Une étude publiée le 19 octobre dans la revue Nature estime que les porteurs de certains gènes ont mieux survécu à la peste noire que les autres. Ils ont transmis ces gènes à leurs descendants, les rendant aussi plus sensibles à certaines maladies auto-immunes.
Une pandémie peut avoir des conséquences des siècles après sa fin. C’est la conclusion à laquelle sont arrivés les scientifiques auteurs d’une étude publiée dans la revue scientifique Nature ce mercredi.
Les auteurs de l’étude ont voulu voir quelles conditions génétiques avaient favorisé la survie à la peste noire. La peste noire, qui a sévi en Europe, en Asie occidentale et en Afrique du Nord au milieu du XIVe siècle, est une maladie infectieuse qui a tué jusqu’à 50% de la population européenne. Des scientifiques ont analysé l’ADN de plus de 200 personnes étant mortes à Londres et au Danemark, peu avant, durant et peu après l’épidémie.
A Londres, les ADN ont été prélevés dans trois cimetières proches les uns des autres, étroitement datés grâce des techniques d’archéologie et des archives historiques. Au Danemark, les ADN provenaient de personnes enterrées dans cinq localités, réparties à travers le pays et ont été datés avec des moyens similaires à ceux de Londres.
Des gènes qui favorisent une survie à la peste
Les résultats ont montré que quatre gènes étaient associés à une survie à la peste noire. Un gène est un fragment d’ADN contenant les informations nécessaires à la production d’une protéine.
“Le taux de mortalité élevé” de la peste noire suggère que les variants génétiques qui conféraient une protection contre l’infection “ont pu faire l’objet d’une forte sélection pendant cette période”, poursuit l’étude.
“En effet, les épidémies de peste quasi décennales survenues au cours des quatre cents années qui ont suivi la deuxième pandémie en Europe ont souvent (mais pas toujours) été associées à des taux de mortalité réduits”, ce qui pourrait être lié à l’adaptation génétique humaine, écrivent les auteurs.
Un gène qui s’est répandu dans la population
Les personnes ayant notamment le gène ERAP2 étant moins touchées par la peste, elles ont transmis ce gène à leurs enfants, développant une meilleure résistance à cette maladie dans la population.

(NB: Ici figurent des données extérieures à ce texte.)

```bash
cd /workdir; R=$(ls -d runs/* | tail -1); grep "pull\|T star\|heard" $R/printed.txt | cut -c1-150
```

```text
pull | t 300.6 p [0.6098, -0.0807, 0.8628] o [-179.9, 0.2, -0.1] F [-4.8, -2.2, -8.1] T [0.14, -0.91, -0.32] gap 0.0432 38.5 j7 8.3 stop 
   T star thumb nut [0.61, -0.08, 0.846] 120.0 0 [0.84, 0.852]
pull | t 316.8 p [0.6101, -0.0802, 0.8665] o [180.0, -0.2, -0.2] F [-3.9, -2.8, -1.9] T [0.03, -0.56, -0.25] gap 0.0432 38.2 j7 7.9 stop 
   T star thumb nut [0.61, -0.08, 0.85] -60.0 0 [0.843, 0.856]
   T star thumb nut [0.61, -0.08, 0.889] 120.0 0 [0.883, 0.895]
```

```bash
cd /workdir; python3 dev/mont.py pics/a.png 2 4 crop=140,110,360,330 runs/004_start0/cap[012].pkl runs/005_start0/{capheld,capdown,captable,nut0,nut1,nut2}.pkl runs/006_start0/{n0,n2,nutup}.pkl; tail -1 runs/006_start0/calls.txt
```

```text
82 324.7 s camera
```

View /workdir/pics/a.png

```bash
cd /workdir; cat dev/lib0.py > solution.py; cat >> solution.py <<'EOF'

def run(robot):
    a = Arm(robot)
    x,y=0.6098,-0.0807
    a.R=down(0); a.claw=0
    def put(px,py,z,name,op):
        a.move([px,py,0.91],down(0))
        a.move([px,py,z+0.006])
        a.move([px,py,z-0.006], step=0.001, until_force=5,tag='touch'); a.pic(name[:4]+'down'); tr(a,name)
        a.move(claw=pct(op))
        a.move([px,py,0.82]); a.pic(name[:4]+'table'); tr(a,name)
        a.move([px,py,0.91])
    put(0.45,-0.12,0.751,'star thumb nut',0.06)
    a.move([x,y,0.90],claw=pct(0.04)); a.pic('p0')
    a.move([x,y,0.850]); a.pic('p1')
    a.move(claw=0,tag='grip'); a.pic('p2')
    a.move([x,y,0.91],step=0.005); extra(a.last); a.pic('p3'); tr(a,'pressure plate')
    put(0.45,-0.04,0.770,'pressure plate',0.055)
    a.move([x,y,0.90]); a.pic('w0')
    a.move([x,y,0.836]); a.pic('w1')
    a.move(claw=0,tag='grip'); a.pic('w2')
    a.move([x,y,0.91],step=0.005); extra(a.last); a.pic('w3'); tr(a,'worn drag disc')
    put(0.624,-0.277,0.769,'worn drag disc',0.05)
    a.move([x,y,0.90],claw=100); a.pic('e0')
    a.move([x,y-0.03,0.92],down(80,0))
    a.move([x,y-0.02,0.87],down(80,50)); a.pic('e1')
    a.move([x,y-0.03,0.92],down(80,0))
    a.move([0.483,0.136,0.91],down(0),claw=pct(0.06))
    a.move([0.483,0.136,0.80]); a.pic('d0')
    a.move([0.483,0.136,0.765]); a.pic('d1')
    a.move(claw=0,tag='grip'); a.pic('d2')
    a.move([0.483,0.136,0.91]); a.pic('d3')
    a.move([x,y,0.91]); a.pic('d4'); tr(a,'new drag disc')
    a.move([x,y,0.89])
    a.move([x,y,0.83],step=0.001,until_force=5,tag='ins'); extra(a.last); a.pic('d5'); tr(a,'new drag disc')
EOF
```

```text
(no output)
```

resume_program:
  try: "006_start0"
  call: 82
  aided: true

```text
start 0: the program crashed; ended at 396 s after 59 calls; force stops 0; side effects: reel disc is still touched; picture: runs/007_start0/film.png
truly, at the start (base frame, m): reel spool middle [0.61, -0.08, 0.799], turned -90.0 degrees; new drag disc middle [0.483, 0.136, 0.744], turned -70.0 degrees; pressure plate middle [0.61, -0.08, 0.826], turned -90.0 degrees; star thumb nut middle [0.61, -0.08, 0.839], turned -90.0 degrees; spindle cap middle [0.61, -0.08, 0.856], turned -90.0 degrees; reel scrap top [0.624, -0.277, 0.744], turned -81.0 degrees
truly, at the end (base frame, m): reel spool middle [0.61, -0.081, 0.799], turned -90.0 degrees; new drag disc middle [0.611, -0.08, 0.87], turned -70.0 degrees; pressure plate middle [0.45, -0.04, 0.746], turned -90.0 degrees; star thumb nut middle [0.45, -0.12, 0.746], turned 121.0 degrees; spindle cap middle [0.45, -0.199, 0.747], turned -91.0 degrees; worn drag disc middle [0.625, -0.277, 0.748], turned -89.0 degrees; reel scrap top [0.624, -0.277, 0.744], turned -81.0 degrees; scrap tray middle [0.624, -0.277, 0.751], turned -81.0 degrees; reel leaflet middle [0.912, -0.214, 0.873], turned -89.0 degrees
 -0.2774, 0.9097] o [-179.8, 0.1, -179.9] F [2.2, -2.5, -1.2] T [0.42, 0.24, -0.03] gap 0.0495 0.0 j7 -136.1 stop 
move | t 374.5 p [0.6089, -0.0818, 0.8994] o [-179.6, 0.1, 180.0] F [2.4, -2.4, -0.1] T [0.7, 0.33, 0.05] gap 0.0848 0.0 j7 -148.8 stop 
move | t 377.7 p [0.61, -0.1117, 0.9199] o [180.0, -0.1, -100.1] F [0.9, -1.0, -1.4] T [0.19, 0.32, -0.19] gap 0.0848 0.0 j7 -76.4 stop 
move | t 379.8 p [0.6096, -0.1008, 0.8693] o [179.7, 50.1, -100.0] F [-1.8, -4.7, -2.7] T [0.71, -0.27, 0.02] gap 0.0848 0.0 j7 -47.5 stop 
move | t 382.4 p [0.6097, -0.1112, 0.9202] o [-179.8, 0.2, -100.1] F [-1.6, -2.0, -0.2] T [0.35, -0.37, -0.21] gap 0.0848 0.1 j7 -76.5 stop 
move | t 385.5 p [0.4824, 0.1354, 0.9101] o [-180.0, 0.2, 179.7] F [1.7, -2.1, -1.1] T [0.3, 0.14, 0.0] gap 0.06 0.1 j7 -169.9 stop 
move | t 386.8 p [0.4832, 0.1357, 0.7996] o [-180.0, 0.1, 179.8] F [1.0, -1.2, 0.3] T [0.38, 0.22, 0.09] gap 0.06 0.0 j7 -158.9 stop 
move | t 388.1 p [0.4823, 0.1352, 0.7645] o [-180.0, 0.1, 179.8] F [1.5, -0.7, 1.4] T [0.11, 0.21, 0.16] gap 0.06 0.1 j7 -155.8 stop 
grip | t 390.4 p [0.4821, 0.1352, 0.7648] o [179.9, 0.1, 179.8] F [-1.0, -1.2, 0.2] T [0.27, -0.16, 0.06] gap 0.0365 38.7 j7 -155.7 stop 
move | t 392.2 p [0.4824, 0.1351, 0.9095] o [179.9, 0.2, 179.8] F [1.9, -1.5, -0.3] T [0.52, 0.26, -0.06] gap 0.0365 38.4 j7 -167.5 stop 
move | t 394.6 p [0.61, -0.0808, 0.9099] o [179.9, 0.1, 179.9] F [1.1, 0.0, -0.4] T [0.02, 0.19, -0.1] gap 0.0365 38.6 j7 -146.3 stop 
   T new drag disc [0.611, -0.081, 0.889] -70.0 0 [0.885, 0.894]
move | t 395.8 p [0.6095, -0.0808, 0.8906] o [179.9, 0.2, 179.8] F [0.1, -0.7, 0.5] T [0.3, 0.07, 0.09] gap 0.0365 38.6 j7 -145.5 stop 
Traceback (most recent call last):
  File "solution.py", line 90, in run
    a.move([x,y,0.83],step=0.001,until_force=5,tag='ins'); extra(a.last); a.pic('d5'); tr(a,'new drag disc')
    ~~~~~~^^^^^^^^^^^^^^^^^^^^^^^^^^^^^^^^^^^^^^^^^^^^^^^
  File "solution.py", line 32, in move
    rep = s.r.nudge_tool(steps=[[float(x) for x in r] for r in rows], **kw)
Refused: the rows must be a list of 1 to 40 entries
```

L’étude estime que les personnes dotées de ce gène au Moyen-Âge ont eu une chance de survie 40% plus élevée que ceux qui ne l’avaient pas.
Il était présent chez 40% des personnes décédées avant la peste noire à Londres, contre 50% après. Au Danemark, ce changement est encore plus marqué, de 45% à 70%.
Ainsi, “la peste noire a façonné l’évolution des gènes immunitaires”, explique sur Twitter Luis Bruno Barreiro, généticien et coauteur de l’étude.
Cette sélection a toutefois eu d’autres conséquences, qui se répercutent sur la santé de certaines personnes aujourd’hui encore. Le gène ERAP2, qui stimule une réponse immunitaire particulièrement efficace face à la peste et qui s’est donc transmis par la suite, est également “associé à une susceptibilité accrue aux maladies auto-immunes”, selon l’étude.
Posséder le gène ERAP2 est par exemple un facteur de risque pour la maladie de Crohn, une maladie inflammatoire chronique de l’intestin qui touche près d’une personne sur 1000 en France, selon l’assurance maladie. Les auteurs de l’étude estiment que cette dernière prouve “le rôle joué par les pandémies passées dans la détermination de la vulnérabilité actuelle aux maladies”.